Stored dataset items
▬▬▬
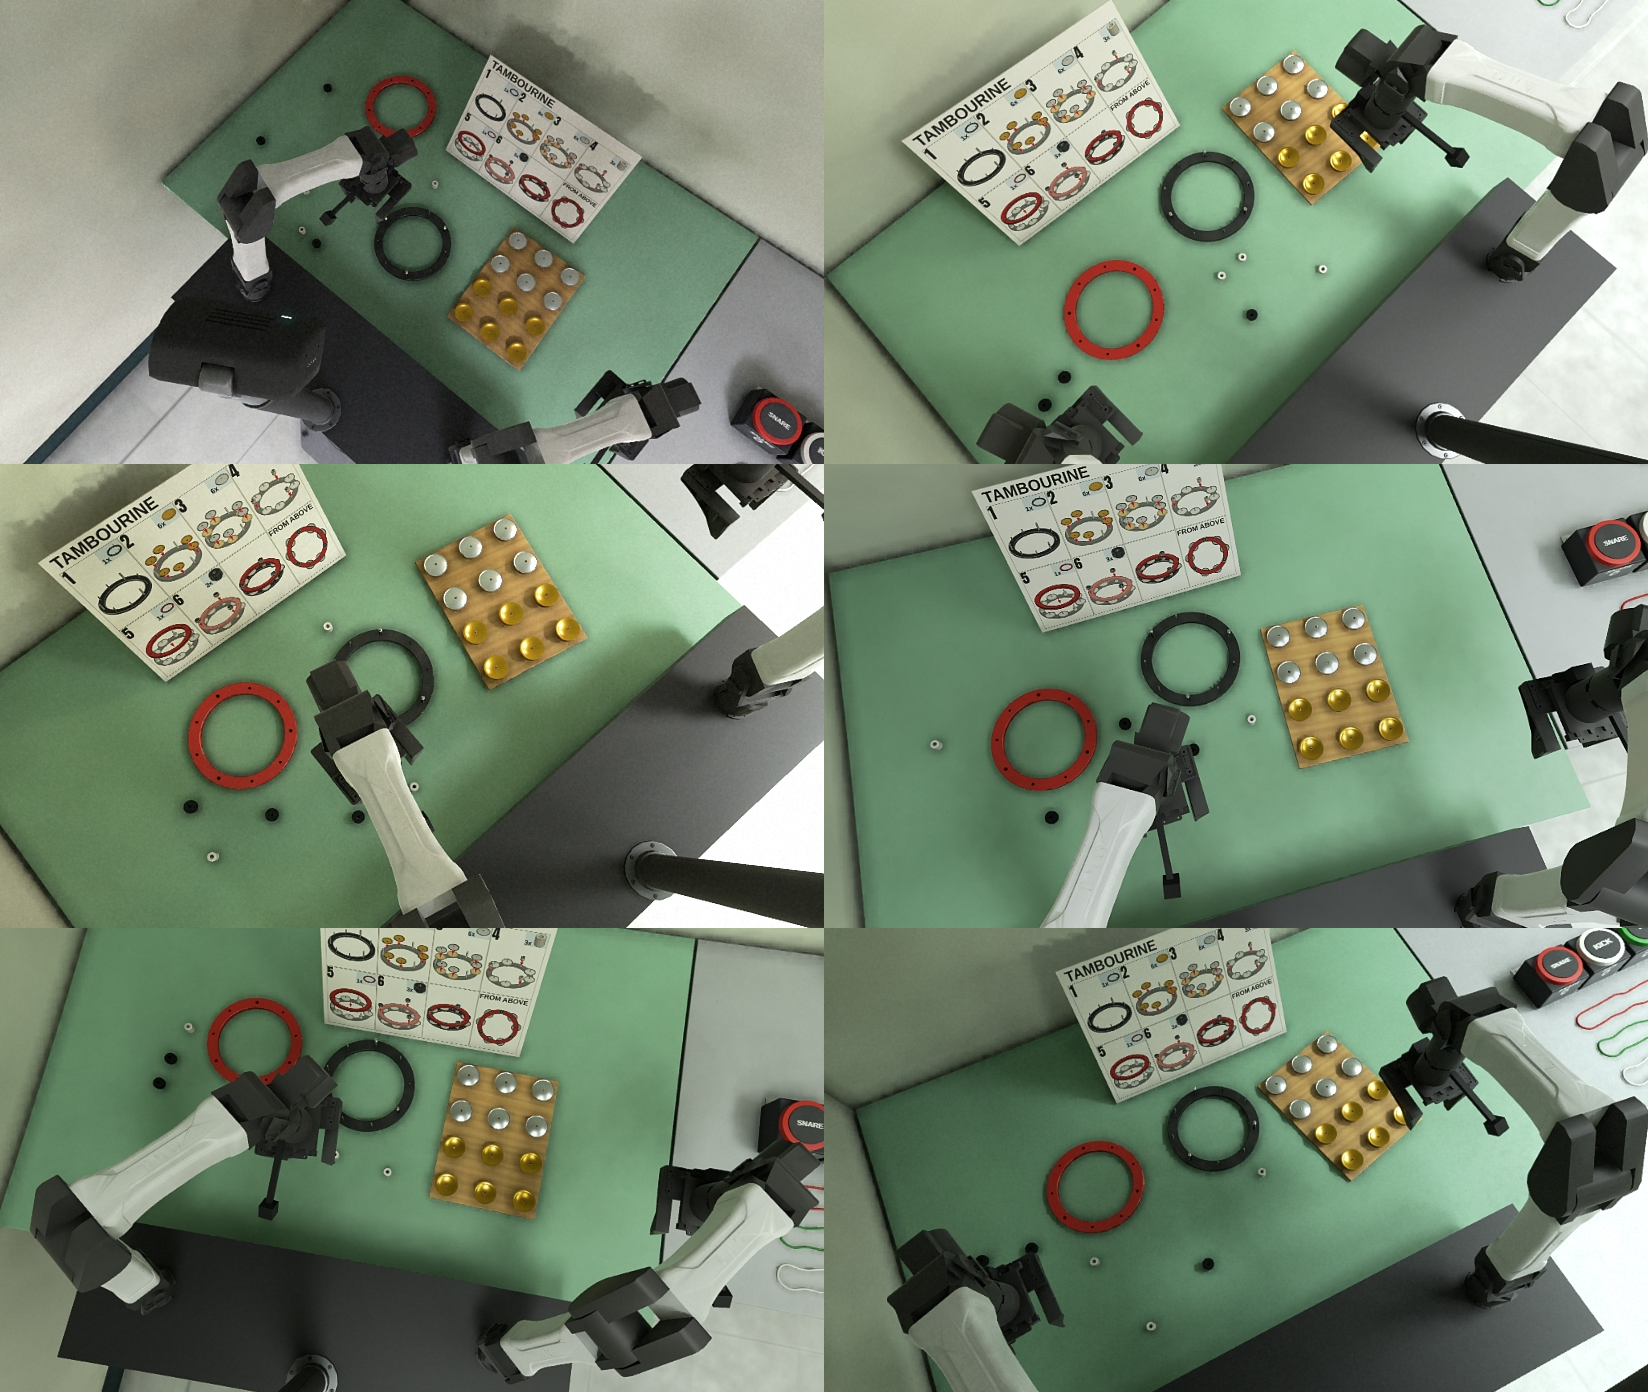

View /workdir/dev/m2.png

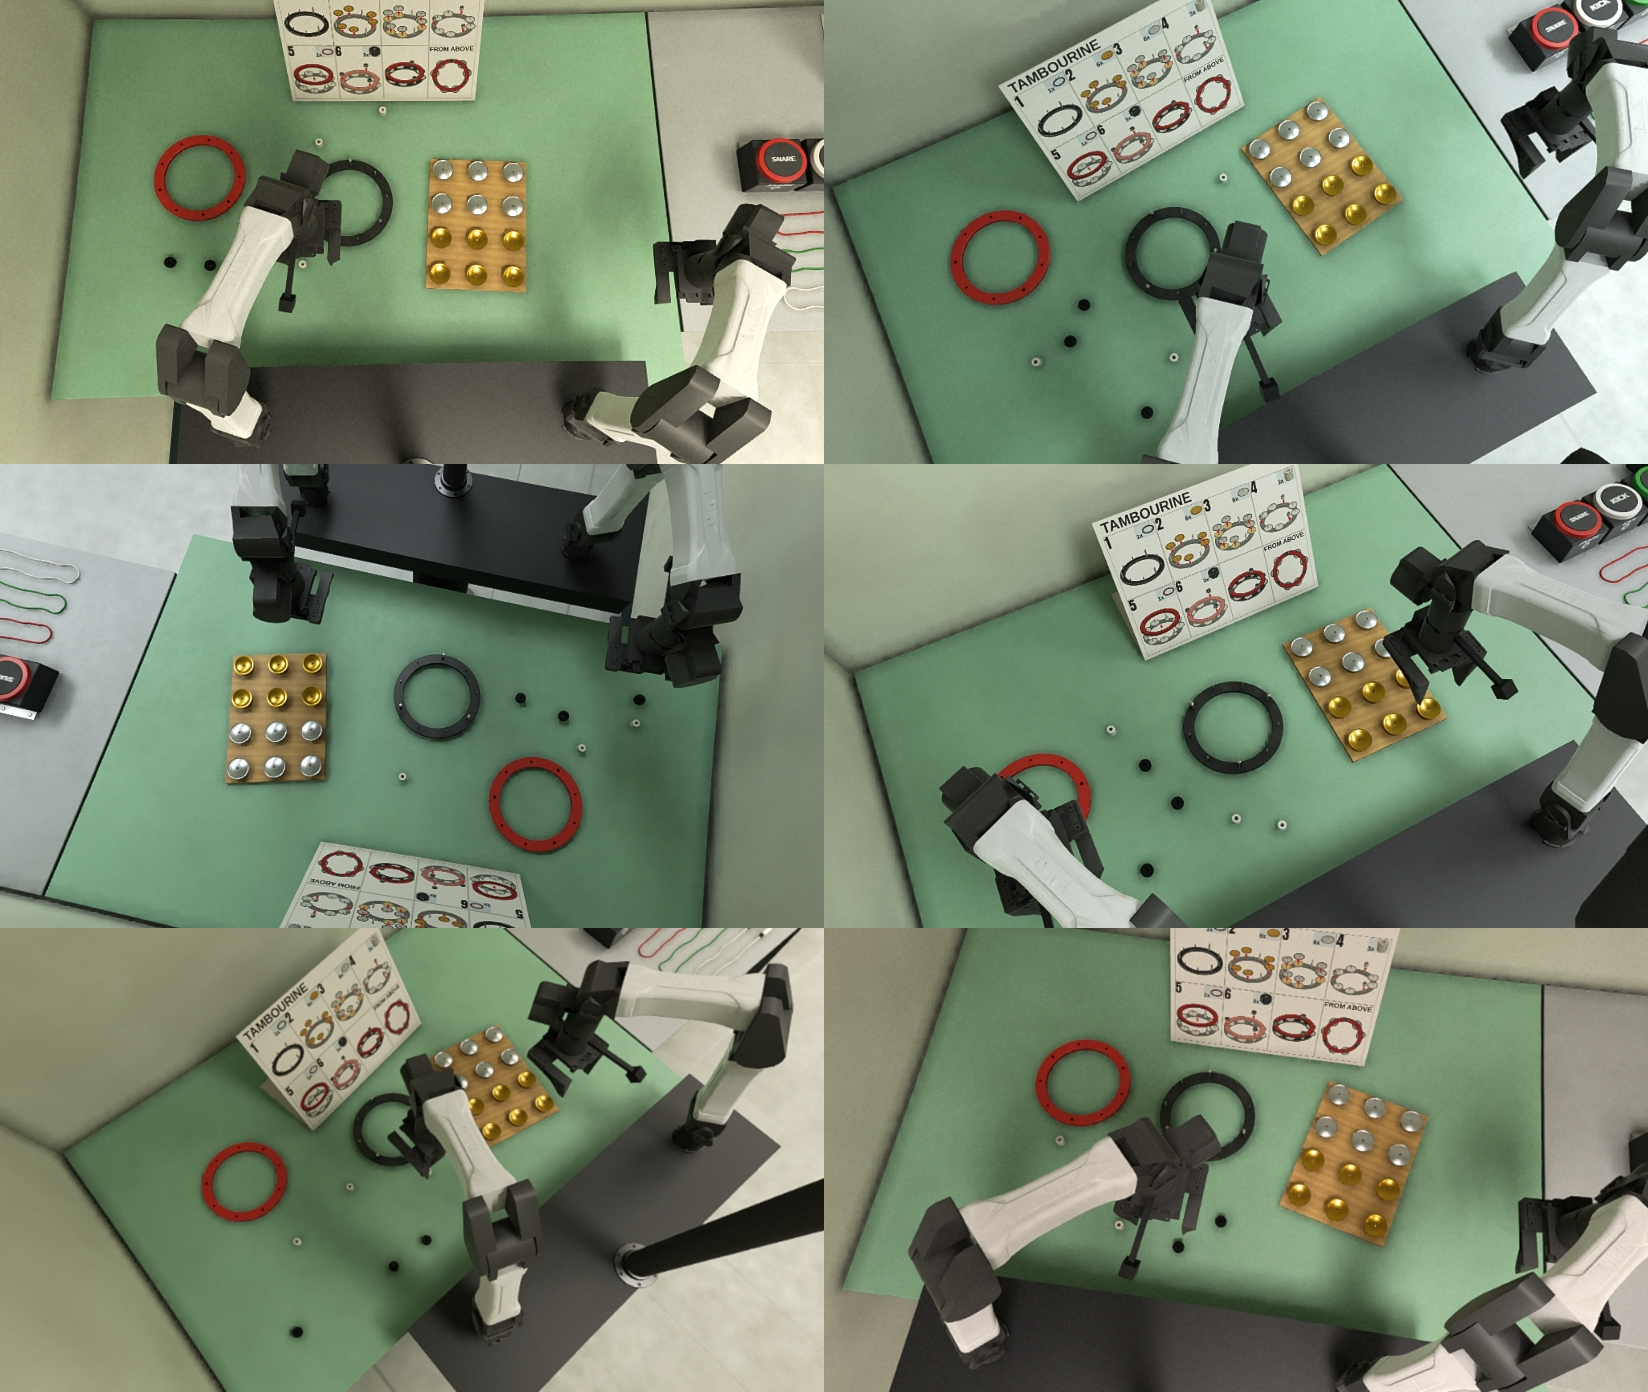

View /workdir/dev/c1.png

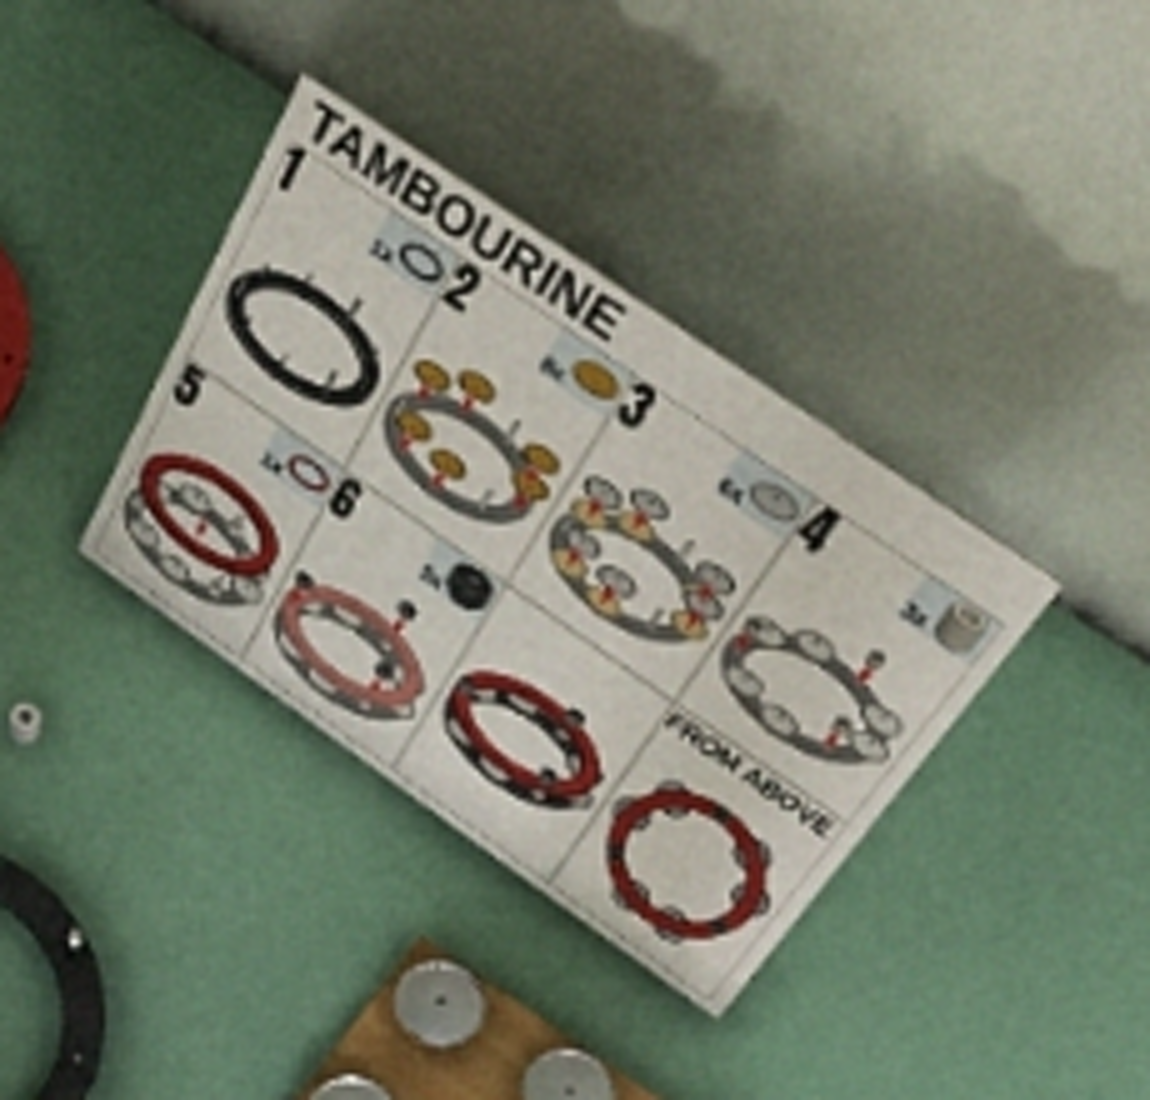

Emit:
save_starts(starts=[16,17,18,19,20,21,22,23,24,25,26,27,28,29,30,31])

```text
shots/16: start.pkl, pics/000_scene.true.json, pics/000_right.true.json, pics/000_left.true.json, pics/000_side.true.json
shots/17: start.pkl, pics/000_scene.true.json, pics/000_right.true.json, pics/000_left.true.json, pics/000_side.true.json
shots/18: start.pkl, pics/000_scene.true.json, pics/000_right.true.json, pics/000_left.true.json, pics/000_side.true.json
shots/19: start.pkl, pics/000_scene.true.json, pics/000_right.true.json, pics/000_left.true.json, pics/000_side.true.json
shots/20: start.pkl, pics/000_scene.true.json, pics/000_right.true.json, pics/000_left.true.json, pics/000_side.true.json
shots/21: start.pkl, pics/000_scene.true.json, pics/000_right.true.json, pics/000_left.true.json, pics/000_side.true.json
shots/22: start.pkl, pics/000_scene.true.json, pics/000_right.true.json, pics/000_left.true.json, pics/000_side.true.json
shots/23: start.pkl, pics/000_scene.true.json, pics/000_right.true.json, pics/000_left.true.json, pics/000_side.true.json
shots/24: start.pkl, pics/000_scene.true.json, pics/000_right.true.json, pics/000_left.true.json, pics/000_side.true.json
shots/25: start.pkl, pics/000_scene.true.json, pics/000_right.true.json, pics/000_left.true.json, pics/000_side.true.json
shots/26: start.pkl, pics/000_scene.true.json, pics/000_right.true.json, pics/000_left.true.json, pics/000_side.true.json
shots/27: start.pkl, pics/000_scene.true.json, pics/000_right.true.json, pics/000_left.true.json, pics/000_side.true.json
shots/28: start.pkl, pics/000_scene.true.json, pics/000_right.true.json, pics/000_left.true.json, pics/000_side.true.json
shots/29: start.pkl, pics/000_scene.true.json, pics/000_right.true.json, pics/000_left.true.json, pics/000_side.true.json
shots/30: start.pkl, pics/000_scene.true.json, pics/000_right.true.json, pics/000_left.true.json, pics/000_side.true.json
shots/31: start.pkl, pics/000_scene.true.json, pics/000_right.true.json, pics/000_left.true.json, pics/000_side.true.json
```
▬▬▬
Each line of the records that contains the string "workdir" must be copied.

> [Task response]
View /workdir/dev/m2.png
View /workdir/dev/c1.png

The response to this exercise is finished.